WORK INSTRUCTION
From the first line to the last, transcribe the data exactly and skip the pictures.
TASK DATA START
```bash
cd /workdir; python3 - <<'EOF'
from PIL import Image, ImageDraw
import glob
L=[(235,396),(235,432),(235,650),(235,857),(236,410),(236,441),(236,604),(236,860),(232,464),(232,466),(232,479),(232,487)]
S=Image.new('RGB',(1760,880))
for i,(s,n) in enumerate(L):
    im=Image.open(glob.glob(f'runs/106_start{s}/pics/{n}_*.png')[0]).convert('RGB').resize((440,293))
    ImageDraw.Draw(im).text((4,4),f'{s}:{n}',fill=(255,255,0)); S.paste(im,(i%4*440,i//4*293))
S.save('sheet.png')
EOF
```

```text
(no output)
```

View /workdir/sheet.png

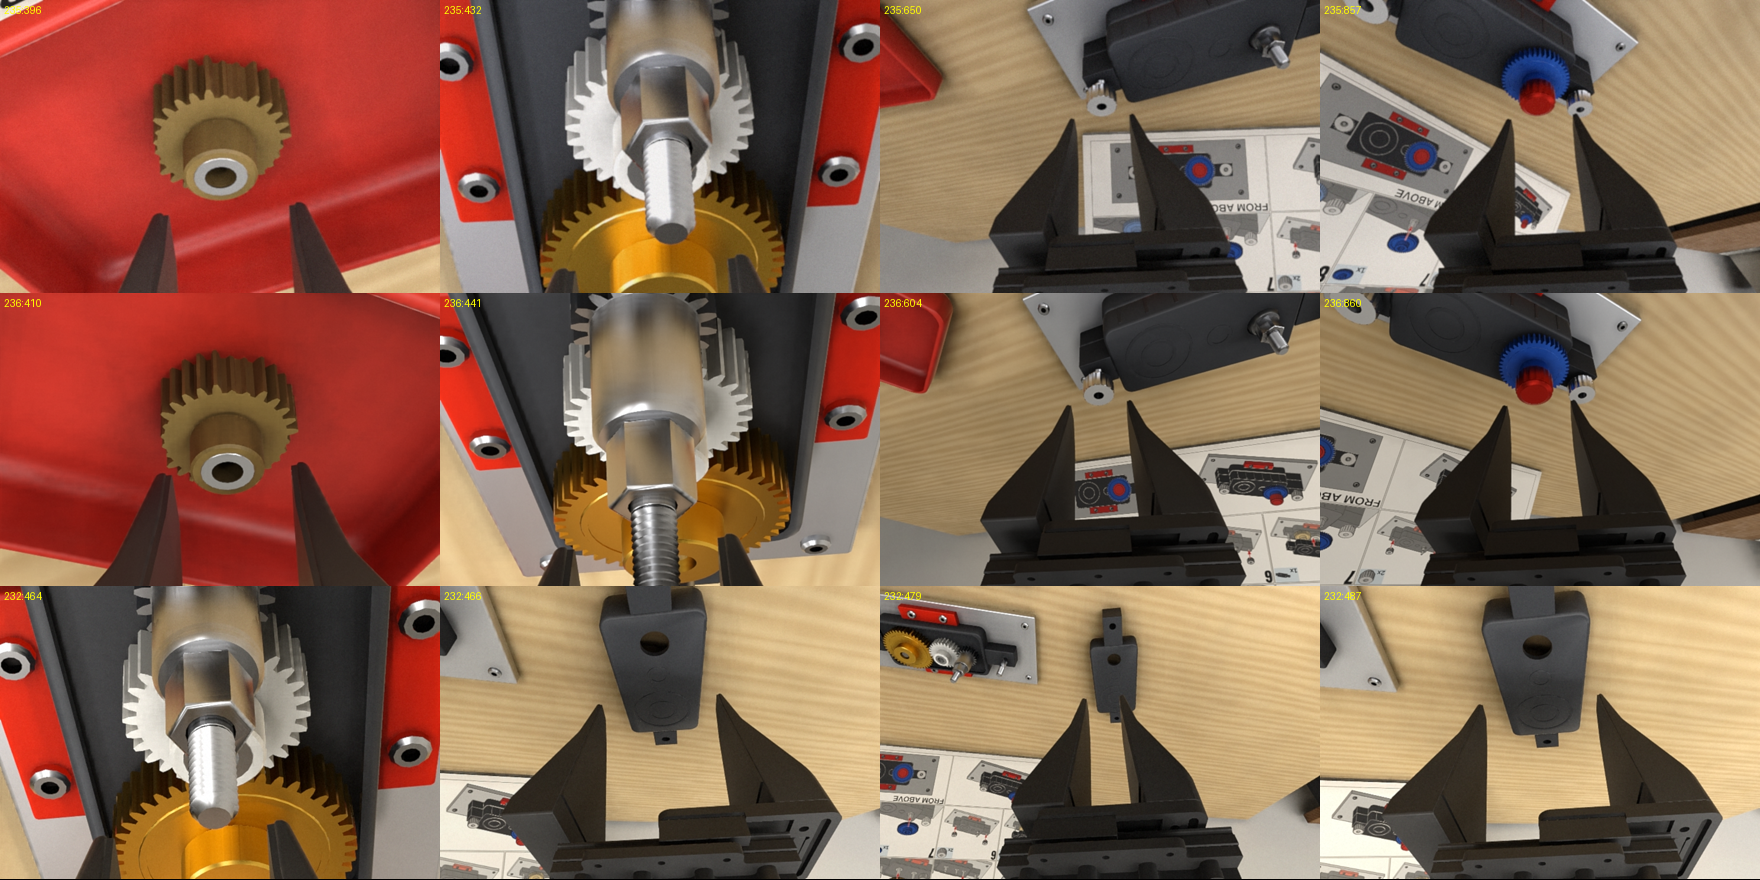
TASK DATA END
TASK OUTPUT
```bash
cd /workdir; python3 - <<'EOF'
from PIL import Image, ImageDraw
import glob
L=[(235,396),(235,432),(235,650),(235,857),(236,410),(236,441),(236,604),(236,860),(232,464),(232,466),(232,479),(232,487)]
S=Image.new('RGB',(1760,880))
for i,(s,n) in enumerate(L):
    im=Image.open(glob.glob(f'runs/106_start{s}/pics/{n}_*.png')[0]).convert('RGB').resize((440,293))
    ImageDraw.Draw(im).text((4,4),f'{s}:{n}',fill=(255,255,0)); S.paste(im,(i%4*440,i//4*293))
S.save('sheet.png')
EOF
```

```text
(no output)
```

View /workdir/sheet.png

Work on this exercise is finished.